According to the OCLC report, though, "end users expect a seamless flow from discovery to delivery." Our customers want direct links to online content and they want evaluative information like excerpts and tables of contents from titles accessible in the library catalog. This kind of information is so helpful in deciding whether the title meets their needs before going through the necessary steps to have an item sent from another location and making a trip to the library to check it out and, potentially wasting valuable time.
One way the library can provide this kid of information (beyond the LJ, Kirkus, and PW reviews now popping up in some catalogs) is through taking advantage of the work of others! The Google Books project has made so much content available online that now, many of the books owned by the library have significant sections of their content readily available as exactly the kind of evaluative tool our customers want.
I noticed in a slide presentation David Lee King put together for some library people down in Texas that Ann Arbor District Library is linking to Google Books content from their catalog. This is a great idea that meets the needs of our customers in a very satisfactory way. Because it's fun to toss out ideas like this to the folks with whom I work, I asked Sacramento Public Library's Systems Supervisor Sarah Smith if this was something we could do. What seemed like no more than a few minutes later (she claims it was two hours), SPL's catalog was up and running with the same feature.
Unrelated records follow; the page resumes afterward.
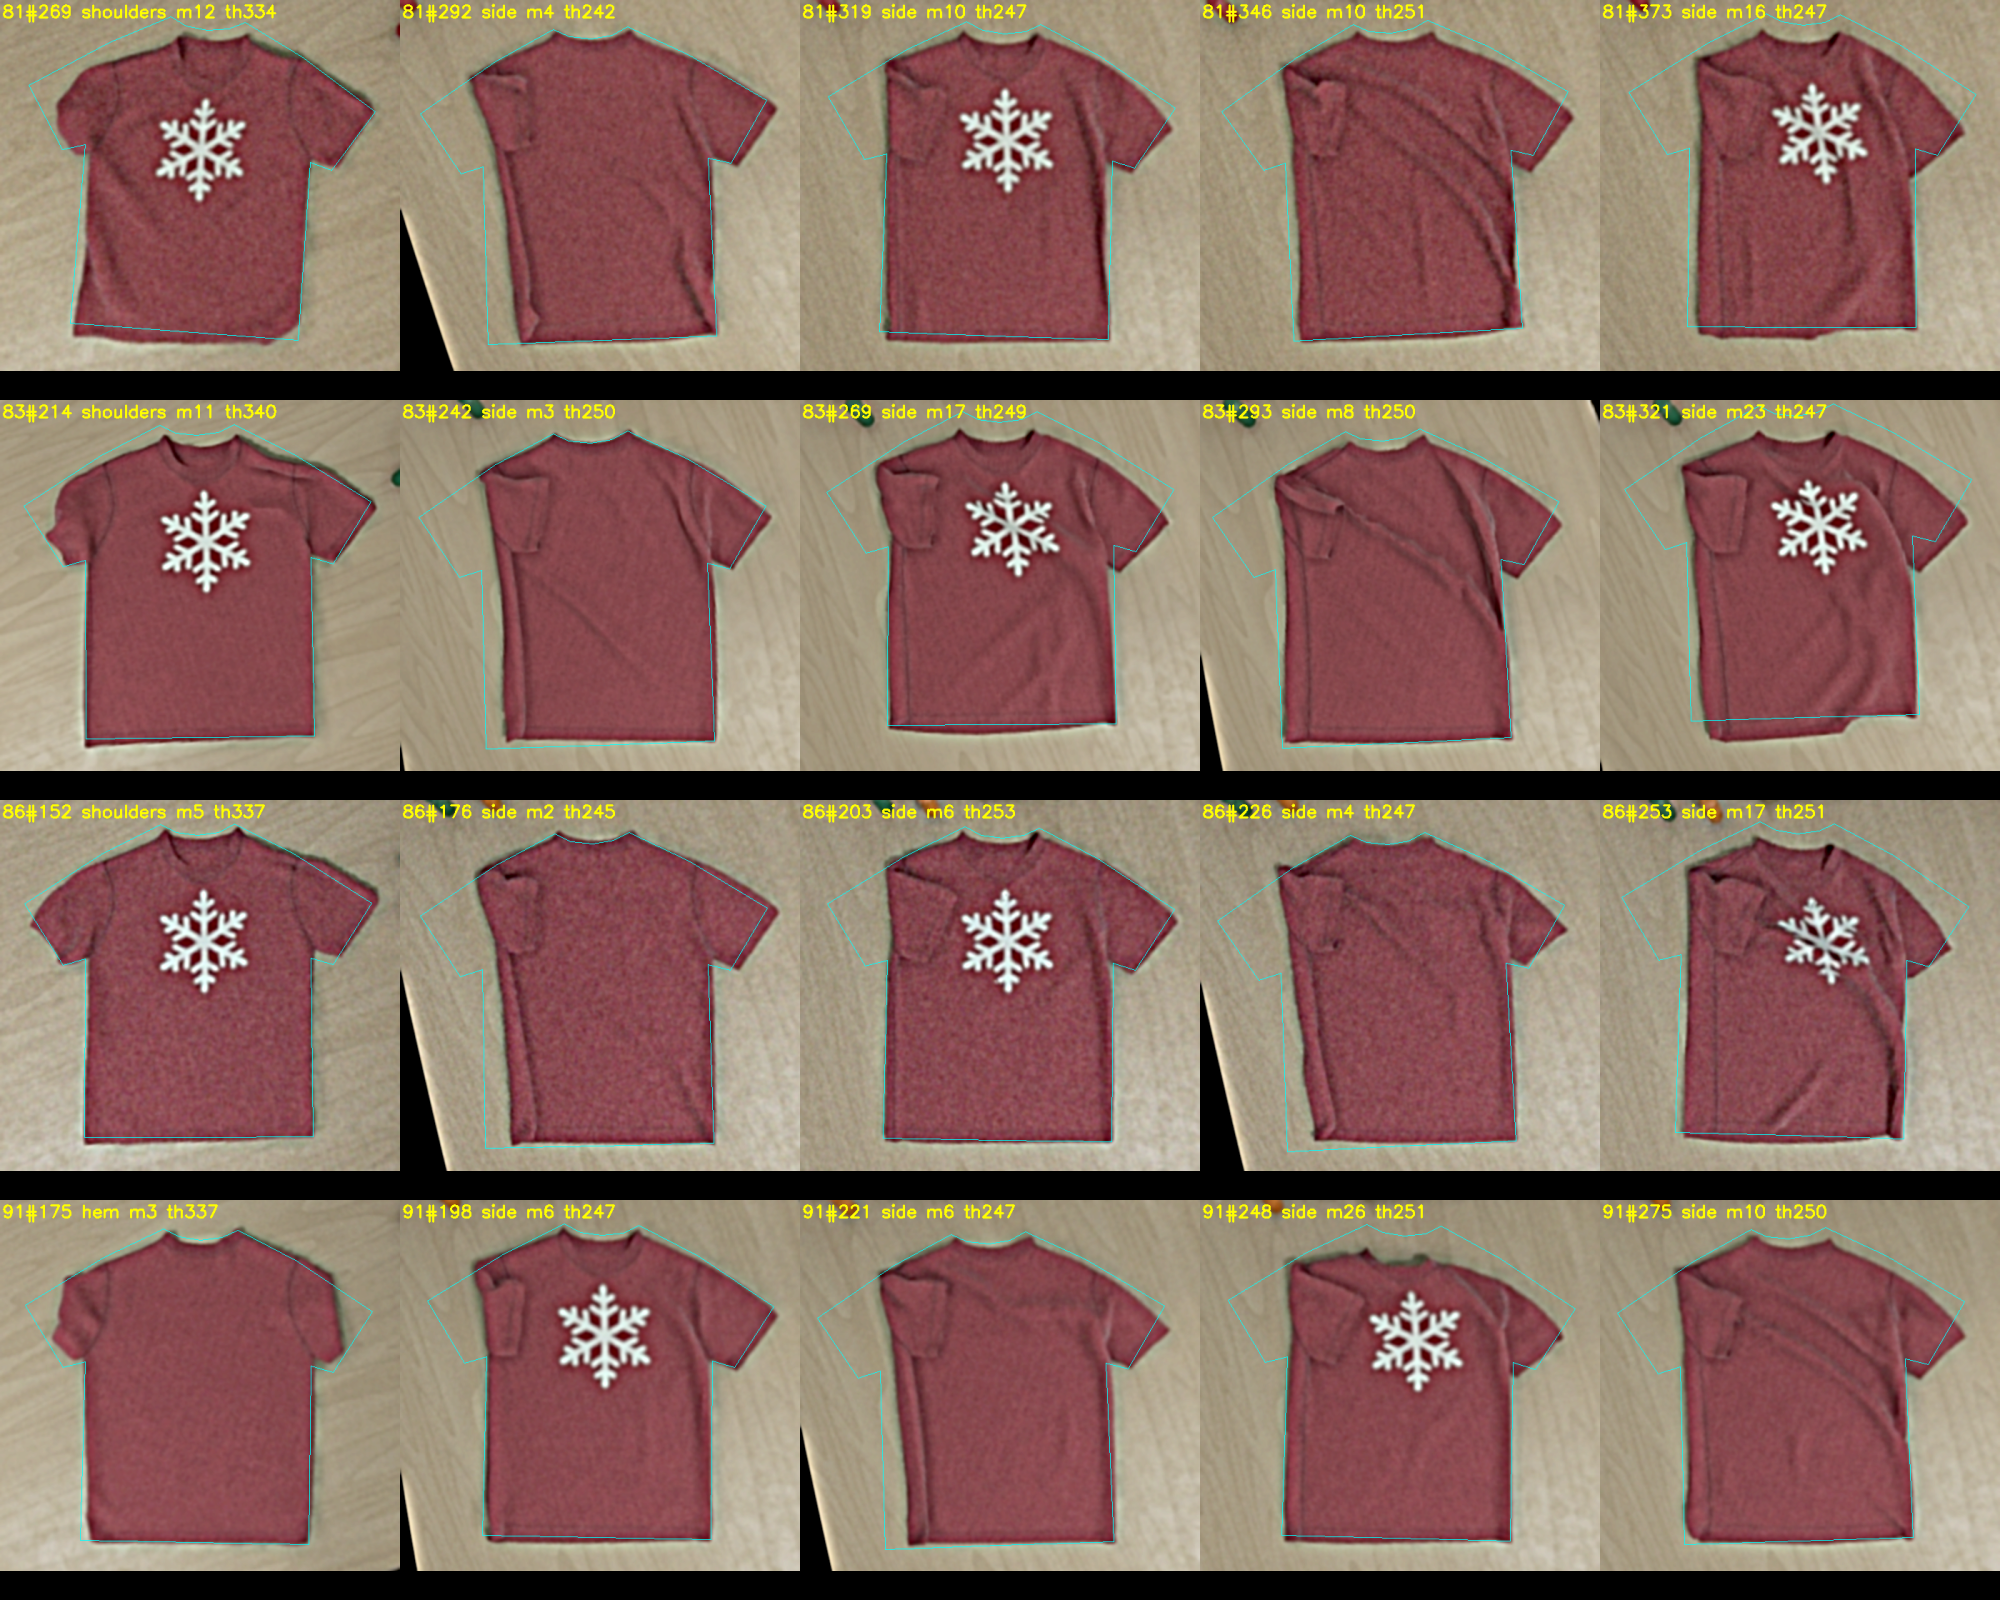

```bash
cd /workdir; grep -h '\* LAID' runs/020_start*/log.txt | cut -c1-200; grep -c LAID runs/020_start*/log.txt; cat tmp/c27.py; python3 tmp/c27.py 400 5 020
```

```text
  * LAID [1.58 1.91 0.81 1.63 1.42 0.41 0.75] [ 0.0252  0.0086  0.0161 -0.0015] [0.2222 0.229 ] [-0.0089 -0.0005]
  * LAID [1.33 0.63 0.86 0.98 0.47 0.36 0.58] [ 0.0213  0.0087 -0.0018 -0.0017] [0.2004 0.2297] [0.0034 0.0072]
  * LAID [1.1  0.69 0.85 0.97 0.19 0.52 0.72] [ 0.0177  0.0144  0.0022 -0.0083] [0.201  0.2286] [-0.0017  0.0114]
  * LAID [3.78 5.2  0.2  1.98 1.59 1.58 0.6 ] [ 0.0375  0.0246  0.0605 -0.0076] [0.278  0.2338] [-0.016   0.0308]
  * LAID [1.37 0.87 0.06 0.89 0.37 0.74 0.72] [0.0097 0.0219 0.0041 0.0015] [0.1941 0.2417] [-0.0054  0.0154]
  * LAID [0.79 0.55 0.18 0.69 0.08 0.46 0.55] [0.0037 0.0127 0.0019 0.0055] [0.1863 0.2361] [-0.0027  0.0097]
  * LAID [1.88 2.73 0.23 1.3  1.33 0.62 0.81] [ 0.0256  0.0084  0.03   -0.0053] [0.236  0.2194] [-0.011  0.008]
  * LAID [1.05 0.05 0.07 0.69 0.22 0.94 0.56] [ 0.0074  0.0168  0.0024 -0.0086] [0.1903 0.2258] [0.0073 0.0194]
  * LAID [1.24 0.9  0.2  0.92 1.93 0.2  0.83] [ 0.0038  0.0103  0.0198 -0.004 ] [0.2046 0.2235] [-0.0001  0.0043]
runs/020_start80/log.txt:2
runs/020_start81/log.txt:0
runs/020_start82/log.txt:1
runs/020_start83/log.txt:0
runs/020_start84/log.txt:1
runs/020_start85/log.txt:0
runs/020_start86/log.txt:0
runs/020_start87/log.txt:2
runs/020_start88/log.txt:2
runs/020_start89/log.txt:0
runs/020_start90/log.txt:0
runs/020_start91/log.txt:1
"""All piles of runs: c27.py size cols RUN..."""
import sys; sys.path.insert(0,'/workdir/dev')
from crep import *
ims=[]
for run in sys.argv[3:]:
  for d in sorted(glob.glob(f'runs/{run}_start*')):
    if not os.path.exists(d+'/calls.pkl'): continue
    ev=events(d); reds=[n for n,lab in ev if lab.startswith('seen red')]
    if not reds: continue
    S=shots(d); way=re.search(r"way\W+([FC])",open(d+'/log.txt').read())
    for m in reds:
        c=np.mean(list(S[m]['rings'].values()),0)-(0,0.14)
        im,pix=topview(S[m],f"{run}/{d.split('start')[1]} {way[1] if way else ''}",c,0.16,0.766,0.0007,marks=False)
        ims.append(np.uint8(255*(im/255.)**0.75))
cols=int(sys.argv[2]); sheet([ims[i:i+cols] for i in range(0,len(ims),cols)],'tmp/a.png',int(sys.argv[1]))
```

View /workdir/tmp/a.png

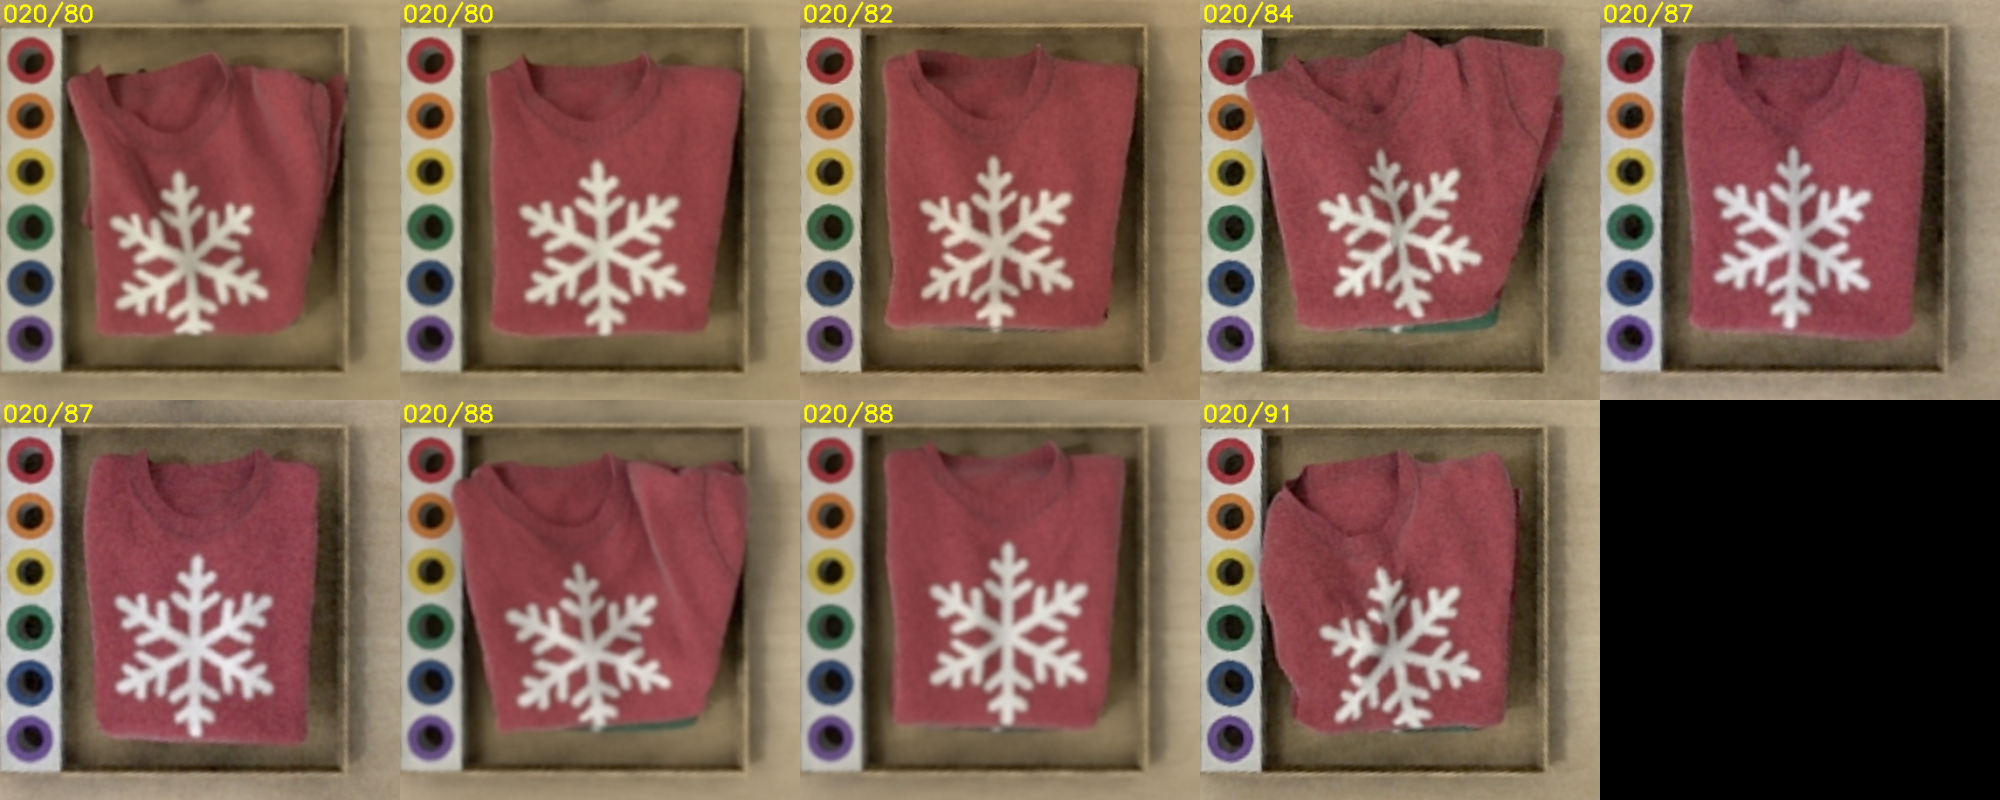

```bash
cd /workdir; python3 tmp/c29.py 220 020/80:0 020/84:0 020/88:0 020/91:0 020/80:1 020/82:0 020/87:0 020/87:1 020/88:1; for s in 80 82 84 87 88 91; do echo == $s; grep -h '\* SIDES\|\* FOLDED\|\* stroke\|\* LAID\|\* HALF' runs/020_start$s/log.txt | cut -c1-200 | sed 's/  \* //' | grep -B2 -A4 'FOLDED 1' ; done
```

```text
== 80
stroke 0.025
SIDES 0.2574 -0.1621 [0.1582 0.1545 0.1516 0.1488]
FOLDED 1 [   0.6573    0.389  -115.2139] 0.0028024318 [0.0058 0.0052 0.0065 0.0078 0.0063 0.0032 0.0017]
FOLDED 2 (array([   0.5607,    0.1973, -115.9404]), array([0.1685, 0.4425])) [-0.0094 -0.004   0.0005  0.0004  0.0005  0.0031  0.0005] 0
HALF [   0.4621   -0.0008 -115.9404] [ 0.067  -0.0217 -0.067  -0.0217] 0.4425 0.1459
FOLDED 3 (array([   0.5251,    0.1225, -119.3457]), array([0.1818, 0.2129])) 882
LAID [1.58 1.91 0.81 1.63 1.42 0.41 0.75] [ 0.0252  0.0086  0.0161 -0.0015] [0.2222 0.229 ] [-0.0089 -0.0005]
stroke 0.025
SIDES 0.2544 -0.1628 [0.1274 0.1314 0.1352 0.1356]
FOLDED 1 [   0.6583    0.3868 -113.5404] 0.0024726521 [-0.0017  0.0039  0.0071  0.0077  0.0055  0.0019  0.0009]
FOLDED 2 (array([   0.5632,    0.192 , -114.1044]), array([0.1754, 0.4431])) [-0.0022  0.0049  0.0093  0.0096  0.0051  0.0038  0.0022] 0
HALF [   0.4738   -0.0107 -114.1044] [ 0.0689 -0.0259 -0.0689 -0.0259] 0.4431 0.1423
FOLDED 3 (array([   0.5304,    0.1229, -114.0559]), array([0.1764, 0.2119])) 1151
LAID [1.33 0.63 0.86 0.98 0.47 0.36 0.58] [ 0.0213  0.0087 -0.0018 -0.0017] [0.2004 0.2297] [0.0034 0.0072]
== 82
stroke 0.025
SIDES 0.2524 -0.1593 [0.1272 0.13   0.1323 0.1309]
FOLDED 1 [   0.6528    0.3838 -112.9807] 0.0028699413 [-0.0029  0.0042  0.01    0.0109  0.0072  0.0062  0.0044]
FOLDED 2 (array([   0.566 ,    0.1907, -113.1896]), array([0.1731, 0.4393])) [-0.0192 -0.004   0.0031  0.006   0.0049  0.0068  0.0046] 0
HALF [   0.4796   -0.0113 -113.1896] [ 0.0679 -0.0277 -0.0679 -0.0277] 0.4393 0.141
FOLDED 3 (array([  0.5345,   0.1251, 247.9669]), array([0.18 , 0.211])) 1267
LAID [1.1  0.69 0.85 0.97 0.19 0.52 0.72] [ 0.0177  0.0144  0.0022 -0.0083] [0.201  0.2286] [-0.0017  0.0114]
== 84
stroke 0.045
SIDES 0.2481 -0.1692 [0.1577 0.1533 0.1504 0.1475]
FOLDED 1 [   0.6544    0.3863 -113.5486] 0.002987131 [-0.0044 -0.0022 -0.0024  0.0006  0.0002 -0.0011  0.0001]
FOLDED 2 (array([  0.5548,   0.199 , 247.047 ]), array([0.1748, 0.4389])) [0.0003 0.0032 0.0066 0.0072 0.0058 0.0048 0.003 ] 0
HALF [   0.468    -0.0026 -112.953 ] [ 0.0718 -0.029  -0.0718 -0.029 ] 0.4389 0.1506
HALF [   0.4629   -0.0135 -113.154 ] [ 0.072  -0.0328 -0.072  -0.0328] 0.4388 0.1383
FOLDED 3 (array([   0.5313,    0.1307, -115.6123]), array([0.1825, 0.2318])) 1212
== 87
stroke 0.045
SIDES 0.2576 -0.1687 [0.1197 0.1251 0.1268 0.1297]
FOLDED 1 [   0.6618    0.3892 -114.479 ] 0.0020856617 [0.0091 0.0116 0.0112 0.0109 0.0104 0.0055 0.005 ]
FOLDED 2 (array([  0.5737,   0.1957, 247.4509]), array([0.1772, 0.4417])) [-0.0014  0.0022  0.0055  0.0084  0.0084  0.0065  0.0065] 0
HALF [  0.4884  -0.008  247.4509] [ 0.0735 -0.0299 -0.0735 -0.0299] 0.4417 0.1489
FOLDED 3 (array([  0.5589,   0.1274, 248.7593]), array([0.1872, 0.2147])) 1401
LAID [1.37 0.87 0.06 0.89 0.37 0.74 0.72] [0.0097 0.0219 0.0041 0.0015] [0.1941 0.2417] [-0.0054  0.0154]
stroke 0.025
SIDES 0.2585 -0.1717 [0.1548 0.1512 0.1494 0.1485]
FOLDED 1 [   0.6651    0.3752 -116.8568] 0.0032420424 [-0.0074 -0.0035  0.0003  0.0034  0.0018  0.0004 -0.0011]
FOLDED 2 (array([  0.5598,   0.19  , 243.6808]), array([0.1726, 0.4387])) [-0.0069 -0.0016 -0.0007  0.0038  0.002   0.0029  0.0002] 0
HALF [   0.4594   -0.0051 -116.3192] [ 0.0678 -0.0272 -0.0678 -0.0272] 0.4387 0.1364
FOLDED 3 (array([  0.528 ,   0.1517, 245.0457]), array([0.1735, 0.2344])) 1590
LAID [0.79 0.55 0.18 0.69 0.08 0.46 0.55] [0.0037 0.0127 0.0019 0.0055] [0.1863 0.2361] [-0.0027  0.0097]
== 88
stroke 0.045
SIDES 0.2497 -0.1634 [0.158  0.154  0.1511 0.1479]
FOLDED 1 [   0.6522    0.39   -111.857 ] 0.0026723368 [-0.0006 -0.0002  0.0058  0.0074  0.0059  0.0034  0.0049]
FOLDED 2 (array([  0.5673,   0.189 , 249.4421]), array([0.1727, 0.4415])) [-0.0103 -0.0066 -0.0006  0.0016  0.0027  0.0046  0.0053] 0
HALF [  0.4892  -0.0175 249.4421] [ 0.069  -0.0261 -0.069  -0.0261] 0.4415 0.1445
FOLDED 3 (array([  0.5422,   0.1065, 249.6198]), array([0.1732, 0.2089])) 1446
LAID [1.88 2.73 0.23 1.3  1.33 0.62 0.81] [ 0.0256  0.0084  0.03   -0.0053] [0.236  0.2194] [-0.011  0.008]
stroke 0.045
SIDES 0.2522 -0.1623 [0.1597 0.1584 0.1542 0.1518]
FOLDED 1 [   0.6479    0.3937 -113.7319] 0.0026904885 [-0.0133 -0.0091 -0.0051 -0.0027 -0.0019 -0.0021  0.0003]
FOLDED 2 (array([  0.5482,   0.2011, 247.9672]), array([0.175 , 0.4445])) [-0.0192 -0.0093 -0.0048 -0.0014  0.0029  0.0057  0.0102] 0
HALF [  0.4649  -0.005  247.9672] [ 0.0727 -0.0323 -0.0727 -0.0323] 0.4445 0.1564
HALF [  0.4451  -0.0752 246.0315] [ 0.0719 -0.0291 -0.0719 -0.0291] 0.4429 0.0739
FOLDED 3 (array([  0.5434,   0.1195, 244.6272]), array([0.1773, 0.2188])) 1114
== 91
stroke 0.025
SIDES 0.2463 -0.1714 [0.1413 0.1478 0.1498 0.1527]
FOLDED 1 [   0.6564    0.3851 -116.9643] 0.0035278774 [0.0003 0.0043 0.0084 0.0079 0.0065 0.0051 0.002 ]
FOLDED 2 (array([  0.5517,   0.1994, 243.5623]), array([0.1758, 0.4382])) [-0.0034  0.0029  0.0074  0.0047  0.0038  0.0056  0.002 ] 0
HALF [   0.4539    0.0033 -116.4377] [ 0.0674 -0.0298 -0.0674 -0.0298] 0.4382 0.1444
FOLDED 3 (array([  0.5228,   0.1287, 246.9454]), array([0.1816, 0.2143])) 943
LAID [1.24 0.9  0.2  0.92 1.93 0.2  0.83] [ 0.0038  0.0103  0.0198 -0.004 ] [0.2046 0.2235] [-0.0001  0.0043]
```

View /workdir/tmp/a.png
Take a look at the screen shot:

Quite appropriately, the first item I found in our catalog that had the link to Google Books content was one entitled, "Creating Public Value"! With "value added" services like this one delivered solely by the efforts of awesome librarians like Sarah (as opposed to our sometimes-hard-to-work-with vendors), we are taking one more step across the bridge that separates the experiences of our in-library visitors from our online visitors.

3 comments:
Good stuff - but will it work from OPACs in the library buildings? This is something that we need to consider in terms of access parity.
We were just talking about that today. And, no, it doesn't work on the OPACs now.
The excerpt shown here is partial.